Сегодня исполняется 85 лет со дня рождения выдающегося русского поэта Давида Самойлова. В канун этой даты с его сыном - писателем, главным редактором журнала Комментарии Александром Давыдовым побеседовал корреспондент.
- Говорят, что в ранние годы на Давида Самуиловича большое влияние оказал его отец. В чем оно заключалось? Имело ли это отношение к литературе?
- Дед умер, когда мне было четыре года, но я, конечно, его знал, я его хорошо помню. Его влияние на отца было как раз не литературное, а какое-то, я бы сказал, духовное. Это был очень светлый, хороший, высокодуховный человек. И то, что он заложил в Самойлова, - оно и проросло в его литературном творчестве. А вообще, когда дед узнал, что его сын собирается всерьез, профессионально заняться поэзией, он как-то не очень поверил, что это возможно. У него отношение к поэзии было очень возвышенное, старорежимное, он считал, что этим занимаются какие-то небожители. И что нужно приобретать простую жизненную профессию.

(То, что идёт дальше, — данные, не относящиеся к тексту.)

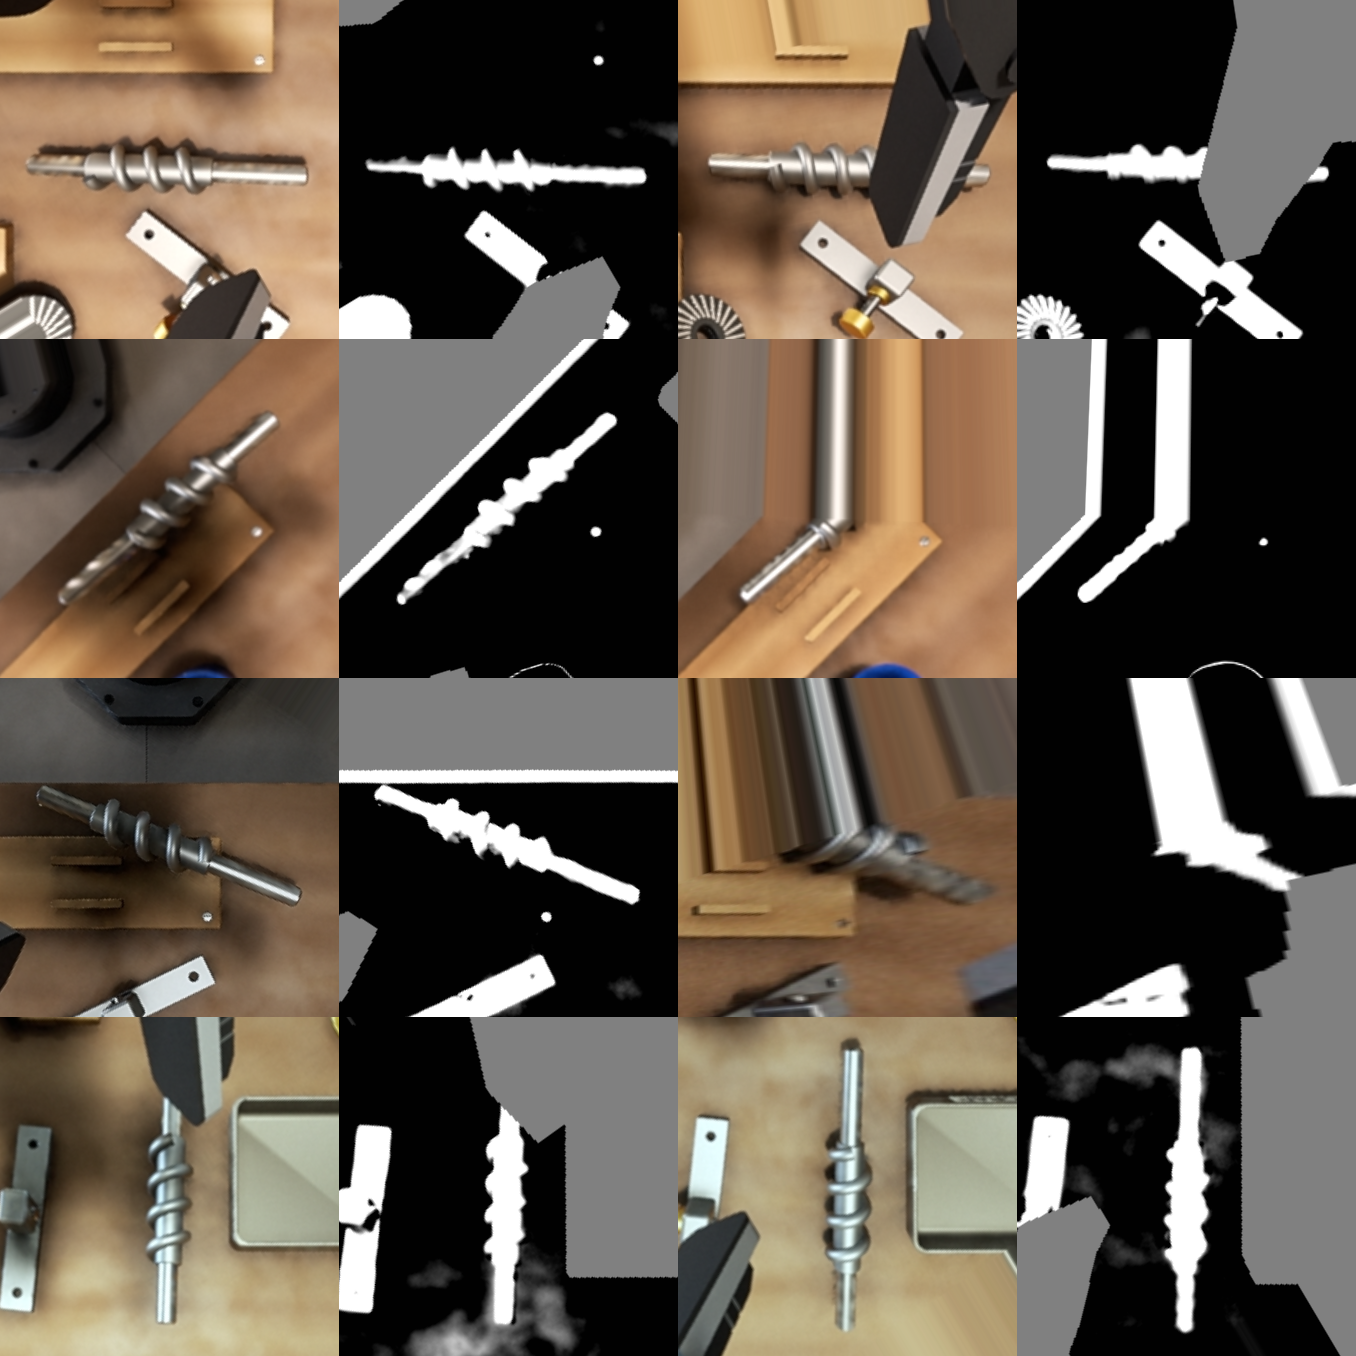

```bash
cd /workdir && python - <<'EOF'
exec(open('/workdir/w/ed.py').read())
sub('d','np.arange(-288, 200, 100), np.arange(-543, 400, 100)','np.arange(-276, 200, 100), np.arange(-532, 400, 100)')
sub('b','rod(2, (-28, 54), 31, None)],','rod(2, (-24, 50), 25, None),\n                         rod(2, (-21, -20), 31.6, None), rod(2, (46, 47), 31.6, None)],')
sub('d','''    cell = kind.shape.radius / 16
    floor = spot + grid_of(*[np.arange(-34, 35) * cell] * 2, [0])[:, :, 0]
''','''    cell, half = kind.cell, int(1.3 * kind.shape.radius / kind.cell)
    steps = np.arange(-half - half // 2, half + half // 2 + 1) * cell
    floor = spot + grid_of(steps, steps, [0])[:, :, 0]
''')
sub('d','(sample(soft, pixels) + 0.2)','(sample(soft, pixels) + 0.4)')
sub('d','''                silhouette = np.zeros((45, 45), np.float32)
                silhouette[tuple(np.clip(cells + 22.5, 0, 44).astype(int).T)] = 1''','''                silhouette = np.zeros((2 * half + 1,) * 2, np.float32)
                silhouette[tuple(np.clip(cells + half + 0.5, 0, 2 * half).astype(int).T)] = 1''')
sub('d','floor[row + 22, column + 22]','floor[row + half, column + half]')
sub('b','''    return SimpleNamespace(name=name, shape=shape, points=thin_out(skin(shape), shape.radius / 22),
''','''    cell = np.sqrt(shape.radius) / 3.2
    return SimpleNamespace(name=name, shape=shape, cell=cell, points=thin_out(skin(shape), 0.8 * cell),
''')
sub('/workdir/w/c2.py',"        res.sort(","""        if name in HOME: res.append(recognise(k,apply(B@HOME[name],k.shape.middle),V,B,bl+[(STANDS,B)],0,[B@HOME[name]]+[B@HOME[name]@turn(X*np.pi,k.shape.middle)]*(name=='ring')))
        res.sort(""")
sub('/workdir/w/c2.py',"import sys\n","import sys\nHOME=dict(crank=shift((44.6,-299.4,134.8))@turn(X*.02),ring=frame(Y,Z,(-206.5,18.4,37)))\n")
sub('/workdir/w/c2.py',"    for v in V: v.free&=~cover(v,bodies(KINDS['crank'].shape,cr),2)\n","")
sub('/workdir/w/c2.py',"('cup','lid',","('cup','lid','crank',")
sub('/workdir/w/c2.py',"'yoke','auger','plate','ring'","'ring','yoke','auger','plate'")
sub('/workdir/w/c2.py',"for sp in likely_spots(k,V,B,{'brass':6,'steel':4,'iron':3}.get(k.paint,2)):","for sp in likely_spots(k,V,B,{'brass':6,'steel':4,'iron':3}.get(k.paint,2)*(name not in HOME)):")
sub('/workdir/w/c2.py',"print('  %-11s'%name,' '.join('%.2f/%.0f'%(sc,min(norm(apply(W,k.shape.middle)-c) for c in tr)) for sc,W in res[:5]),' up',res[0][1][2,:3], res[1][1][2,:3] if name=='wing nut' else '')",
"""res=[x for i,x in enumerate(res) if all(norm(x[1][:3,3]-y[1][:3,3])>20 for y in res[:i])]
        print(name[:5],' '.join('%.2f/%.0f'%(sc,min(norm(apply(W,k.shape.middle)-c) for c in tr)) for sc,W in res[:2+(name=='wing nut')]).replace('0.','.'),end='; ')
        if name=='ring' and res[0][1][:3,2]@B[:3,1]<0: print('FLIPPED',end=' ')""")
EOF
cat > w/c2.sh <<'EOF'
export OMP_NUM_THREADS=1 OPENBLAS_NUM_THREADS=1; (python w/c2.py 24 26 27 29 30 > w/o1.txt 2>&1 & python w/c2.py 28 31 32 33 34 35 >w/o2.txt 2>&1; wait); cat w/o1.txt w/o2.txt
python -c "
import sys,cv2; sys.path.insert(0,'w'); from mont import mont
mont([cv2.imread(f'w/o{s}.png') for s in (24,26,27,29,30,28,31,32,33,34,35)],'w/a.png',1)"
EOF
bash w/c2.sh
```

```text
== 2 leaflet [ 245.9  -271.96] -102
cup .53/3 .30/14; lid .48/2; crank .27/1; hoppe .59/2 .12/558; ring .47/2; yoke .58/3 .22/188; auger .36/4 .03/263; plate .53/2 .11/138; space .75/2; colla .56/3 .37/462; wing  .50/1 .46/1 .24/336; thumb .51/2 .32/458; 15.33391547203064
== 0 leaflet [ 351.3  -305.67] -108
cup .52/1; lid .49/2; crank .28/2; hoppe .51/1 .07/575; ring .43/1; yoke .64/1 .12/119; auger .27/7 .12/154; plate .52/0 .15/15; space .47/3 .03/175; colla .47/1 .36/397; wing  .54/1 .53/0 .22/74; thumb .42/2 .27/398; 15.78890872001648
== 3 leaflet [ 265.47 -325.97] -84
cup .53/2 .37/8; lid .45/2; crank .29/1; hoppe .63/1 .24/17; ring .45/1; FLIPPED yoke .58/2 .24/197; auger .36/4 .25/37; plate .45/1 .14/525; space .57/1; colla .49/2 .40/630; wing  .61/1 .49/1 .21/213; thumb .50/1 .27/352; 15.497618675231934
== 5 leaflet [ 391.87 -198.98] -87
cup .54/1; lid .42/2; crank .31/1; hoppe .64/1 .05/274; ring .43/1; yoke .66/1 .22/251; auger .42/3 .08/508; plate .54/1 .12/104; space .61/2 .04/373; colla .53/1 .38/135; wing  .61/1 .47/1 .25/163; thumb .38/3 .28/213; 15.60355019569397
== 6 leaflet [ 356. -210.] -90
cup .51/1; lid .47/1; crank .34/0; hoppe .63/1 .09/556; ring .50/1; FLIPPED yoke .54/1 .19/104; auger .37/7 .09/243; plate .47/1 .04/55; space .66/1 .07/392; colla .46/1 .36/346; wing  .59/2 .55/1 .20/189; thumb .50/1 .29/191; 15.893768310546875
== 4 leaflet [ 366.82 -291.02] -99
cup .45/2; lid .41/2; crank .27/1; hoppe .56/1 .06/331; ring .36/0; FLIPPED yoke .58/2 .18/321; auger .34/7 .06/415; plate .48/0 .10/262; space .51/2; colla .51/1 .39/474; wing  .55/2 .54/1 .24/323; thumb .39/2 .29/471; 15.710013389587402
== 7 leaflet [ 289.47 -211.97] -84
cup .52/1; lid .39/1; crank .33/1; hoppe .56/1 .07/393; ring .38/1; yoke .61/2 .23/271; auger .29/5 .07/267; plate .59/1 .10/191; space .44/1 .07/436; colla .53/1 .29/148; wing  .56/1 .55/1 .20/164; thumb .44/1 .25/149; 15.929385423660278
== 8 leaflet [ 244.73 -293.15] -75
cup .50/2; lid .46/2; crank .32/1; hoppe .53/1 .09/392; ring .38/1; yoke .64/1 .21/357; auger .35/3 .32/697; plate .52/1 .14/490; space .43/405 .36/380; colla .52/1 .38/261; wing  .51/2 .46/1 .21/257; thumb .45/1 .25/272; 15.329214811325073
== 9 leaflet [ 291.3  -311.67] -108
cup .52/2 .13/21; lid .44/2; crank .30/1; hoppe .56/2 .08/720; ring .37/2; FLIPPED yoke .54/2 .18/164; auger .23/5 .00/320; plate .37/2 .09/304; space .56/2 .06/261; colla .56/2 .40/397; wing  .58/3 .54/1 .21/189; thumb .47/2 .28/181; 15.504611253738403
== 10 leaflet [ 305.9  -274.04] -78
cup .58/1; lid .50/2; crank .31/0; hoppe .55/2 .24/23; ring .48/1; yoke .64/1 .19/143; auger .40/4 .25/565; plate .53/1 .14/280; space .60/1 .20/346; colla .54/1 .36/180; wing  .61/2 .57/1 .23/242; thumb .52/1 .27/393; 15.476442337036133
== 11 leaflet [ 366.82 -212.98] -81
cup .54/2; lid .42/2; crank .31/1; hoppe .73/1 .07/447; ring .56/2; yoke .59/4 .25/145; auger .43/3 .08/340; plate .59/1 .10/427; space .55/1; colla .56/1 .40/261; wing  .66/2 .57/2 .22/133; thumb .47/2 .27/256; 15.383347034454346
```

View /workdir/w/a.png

- При поступлении в Институт философии, литературы и истории Давид Самуилович собирался специализироваться по французской литературе. Он действительно ею занимался?
- Насчет французской литературы точно не знаю. Но французский он учил, знал его очень прилично, переводил, как известно, Аполлинера, и переводы Рембо были замечательные, скажем, Пьяного корабля. Но их было немного. В основном он, конечно, переводил поэзию восточной Европы. Диплома он, честно говоря, не получил. До войны он не закончил ИФЛИ, а потом был филфак Московского университета, там он учился до самого конца, но диплома не защитил, потому что надо было упоминать в каждой фразе Сталина и ему это претило.
- Был ли он из тех, для кого память о фронте играет определяющую роль всю оставшуюся жизнь? Ведь Самойлов - поэт фронтового поколения, хотя его, конечно, никак нельзя определить узким термином поэт-фронтовик.
- Вообще-то никого из крупных поэтов так определить нельзя. Конечно, война была величайшим событием в жизни их поколения, и осмысляли они ее потом, видимо, всю жизнь. Но они не были на этом зациклены.
- Кого он ценил из поэтов этой плеяды?
- Можно назвать Юрия Левитанского, который, кстати, как-то от этой темы отстранялся и подчеркивал, что война - не единственное событие в его жизни. Ценил рано умершего Семена Гудзенко - они дружили, ценил военные стихи Александра Межирова.
- А кого выделял из старших современников?
- Он считал себя учеником Сельвинского. Но в первую очередь ценил Пастернака. В дальнейшем у него были сложные внутренние отношения с Пастернаком, но первая влюбленность была, конечно, в него. Он и с Ахматовой был в дружеских отношениях, естественно, очень высоко ставя и ее.
- Учениками своими кого-то считал?
- Ученики у него были даже официальные - он довольно долго вел семинар молодых поэтов при Союзе писателей. Самым любимым его учеником, хотя и не в поэзии, а, так сказать, по жизни был Анатолий Якобсон, известный диссидент, литературовед, переводчик. Еще он очень высоко ценил Анну Наль - жену Александра Городницкого. Вообще он многих называл своими учениками. А еще большее количество людей называло его учениками себя, хотя из этих ничего великого не получилось.
- Осталось ли неопубликованное наследие?
- Вы знаете, вообще он всегда говорил, что пишет мало. Даже упрекал себя в стихах: Пишу я редко и мало. На самом деле остался большой архив, его исследовал и я, и его вдова Галина Ивановна Медведева. Там мы обнаружили огромное количество стихов. Но они уже практически все опубликованы - десятки, если не сотни стихотворений, и, кстати, среди них есть отличные. Даже, как говорили, какой-то второй Самойлов открылся. А скоро в Петербурге должен выйти большой том Библиотеки поэта, где будет напечатано практически все, что он написал. Но это будет именно лирика, не поэмы - так мы решили.